The Last Local Church Rate Contest.

1865.—St. Mary's Church had become dilapidated; the tower required new parapets and pinnacles, and general restoration; the north and south aisles were decayed; the roof over the nave was in an unsound state; the walls and roof of the chancel required renewal; the porch had been taken down and required re-building. This work was estimated to cost £2,800. Plans were prepared by Mr. S. Dutton Walker, but only a part of the intended work was carried out. Various deviations were made under the direction of the Vicar, the Rev.

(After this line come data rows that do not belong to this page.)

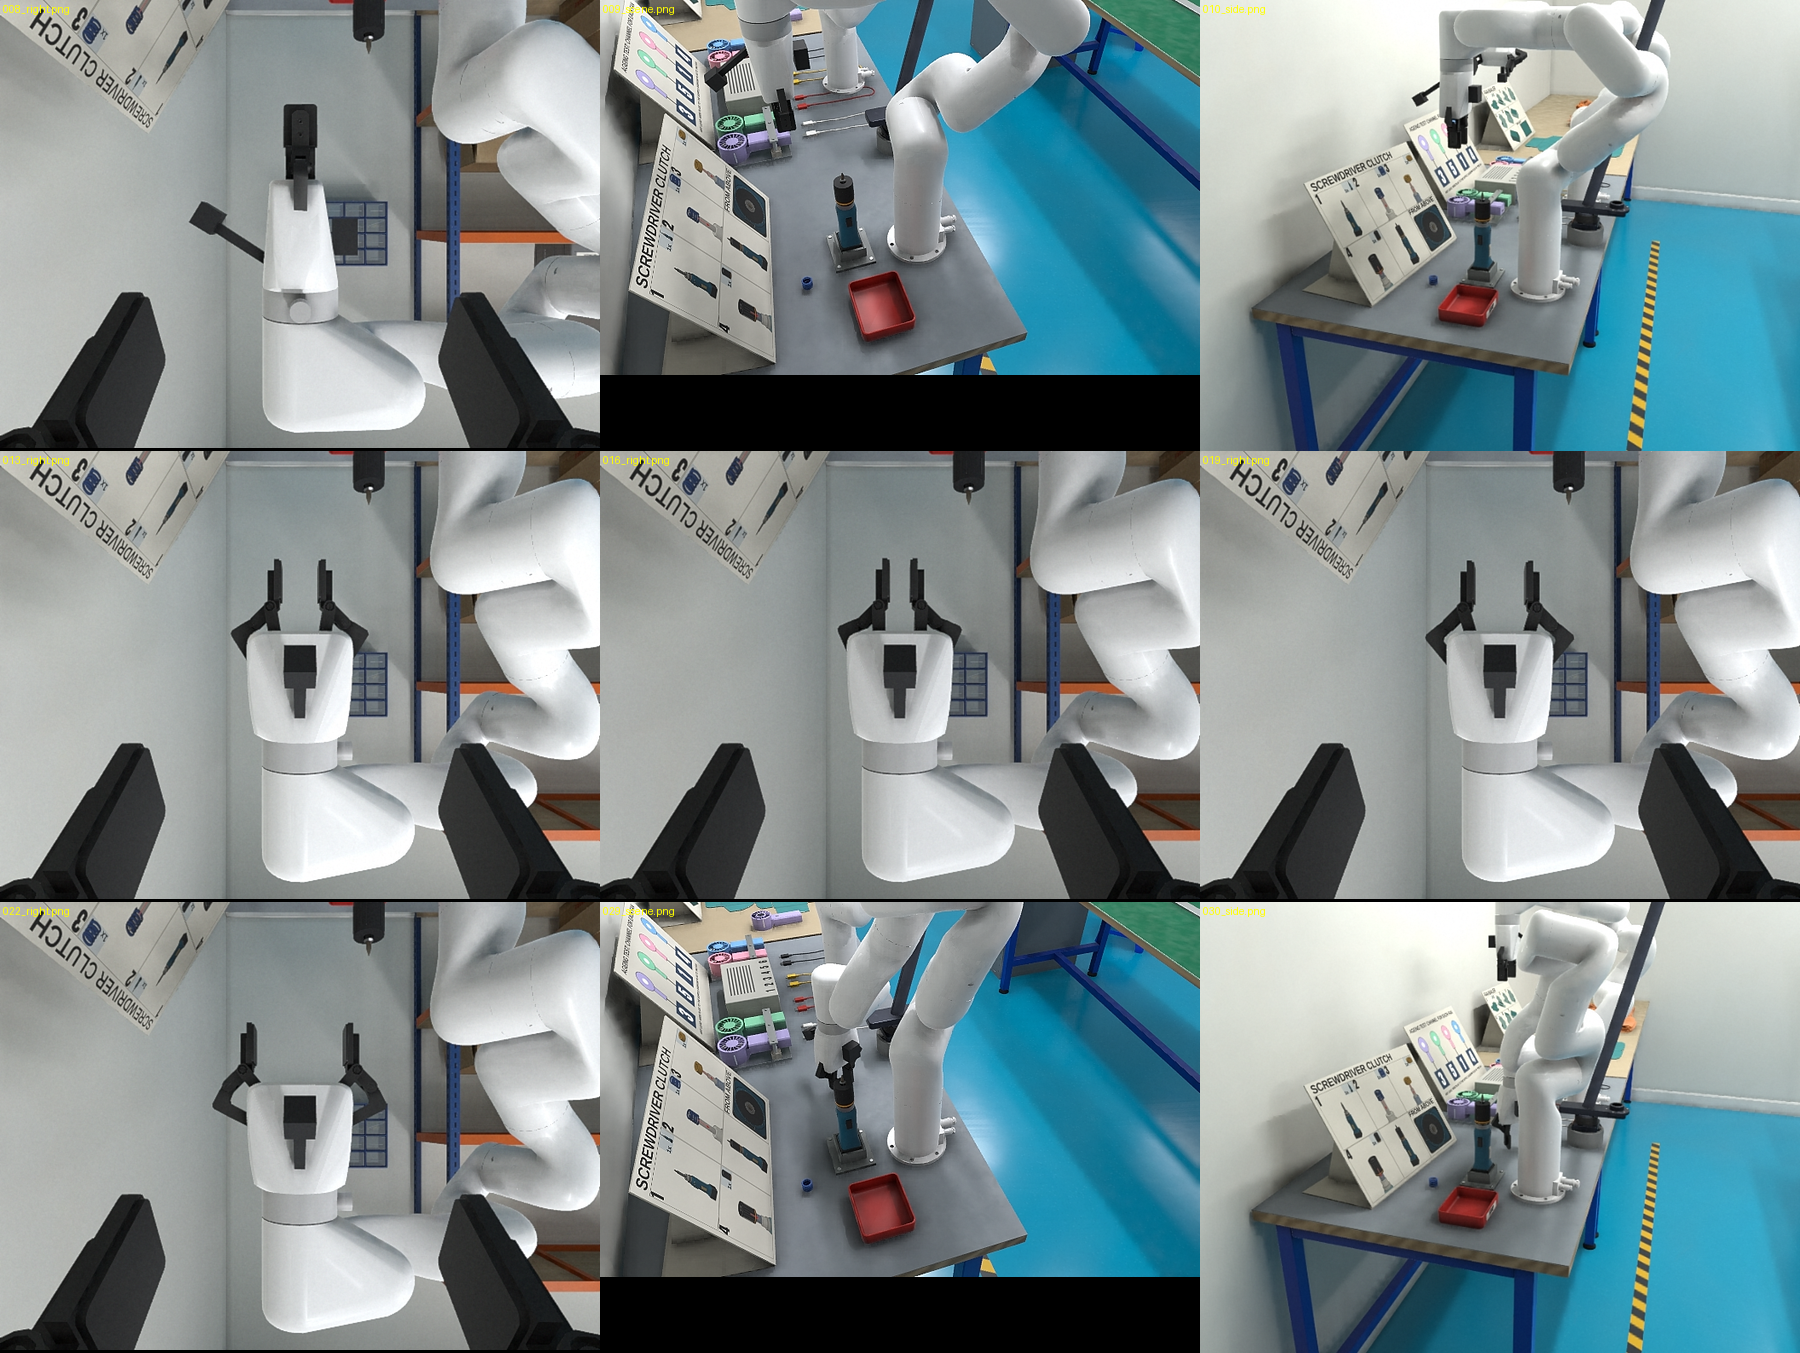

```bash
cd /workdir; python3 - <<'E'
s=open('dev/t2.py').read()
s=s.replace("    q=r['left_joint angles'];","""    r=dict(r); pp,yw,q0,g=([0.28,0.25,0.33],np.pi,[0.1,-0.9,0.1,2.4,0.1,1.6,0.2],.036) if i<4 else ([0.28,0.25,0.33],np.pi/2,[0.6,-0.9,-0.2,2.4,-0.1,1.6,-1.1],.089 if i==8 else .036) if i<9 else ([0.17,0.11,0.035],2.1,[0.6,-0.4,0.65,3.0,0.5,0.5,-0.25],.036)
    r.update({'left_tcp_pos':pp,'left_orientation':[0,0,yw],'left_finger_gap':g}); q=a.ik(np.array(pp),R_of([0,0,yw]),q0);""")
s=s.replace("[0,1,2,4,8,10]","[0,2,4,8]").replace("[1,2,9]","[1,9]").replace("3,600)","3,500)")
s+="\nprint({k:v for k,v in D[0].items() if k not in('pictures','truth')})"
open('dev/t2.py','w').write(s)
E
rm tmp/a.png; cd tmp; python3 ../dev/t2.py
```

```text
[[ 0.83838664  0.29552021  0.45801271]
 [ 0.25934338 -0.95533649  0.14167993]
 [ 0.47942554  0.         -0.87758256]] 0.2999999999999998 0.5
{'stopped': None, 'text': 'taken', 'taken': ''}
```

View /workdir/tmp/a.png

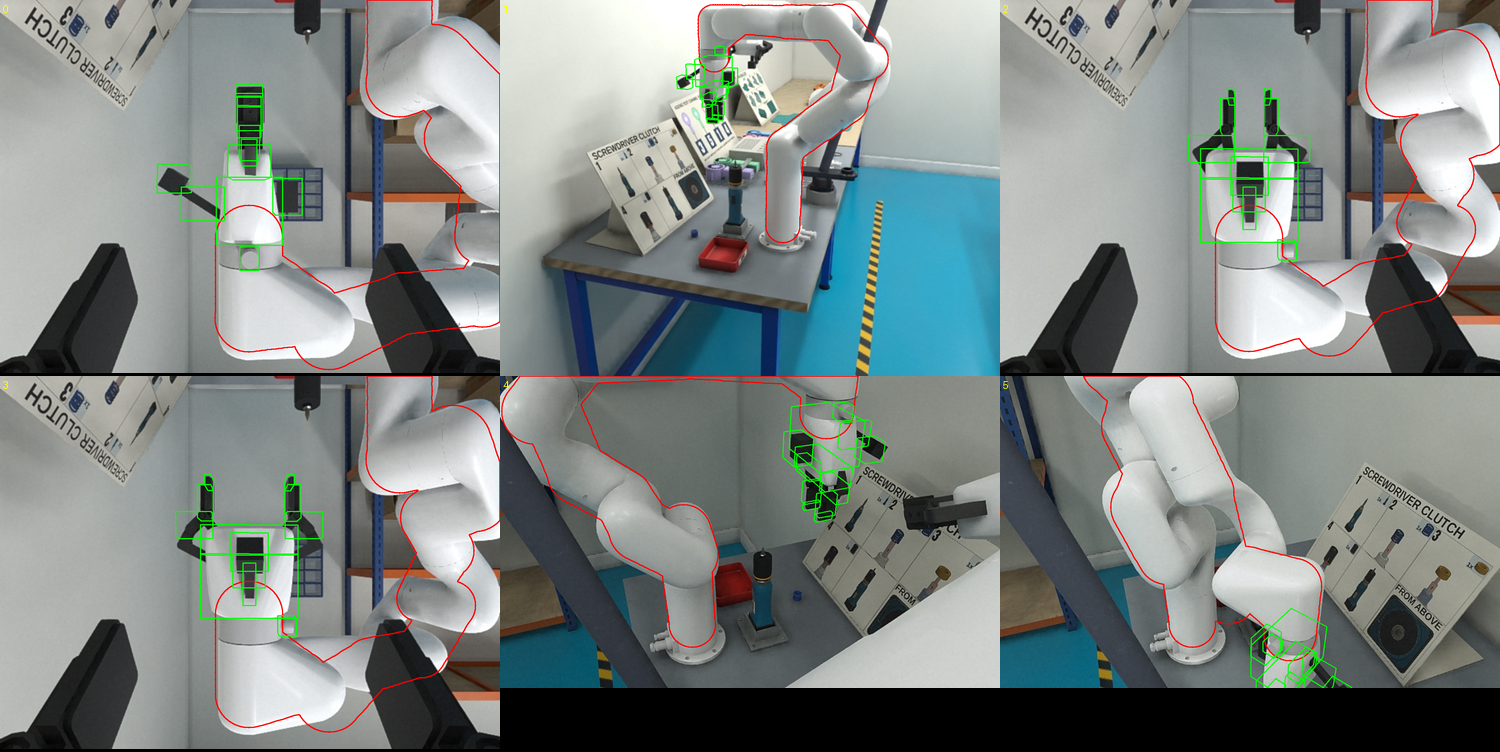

G. F. Holcombe, and other plans were prepared and the work was stopped; the Church remained closed for two years; a lawsuit, assize trial, and arbitration followed. A second firm of contractors finished the work. Nearly £4,000 was spent in work, commissions, law costs, etc., and still £700 was required to make the church fit for Divine service, and this it was proposed to borrow from the Commissioners of Public Works, to be repaid with interest over twenty years.

Towards the cost of restoration the Duke of Devonshire gave £1,500, the Vicar £400, Mr. S. Morley £100, and other sums, including the foregoing, amounted to £2,536, leaving a large deficiency.

The proposal to make a compulsory Church rate for twenty years met with much opposition. Great dissatisfaction was also expressed at the manner in which the business arrangements had been made, and at the damage done by two years' exposure. A contested polling extending over two days followed, each voter having one vote for £50 of his assessment, and an additional vote for each £25 assessment, not exceeding six votes.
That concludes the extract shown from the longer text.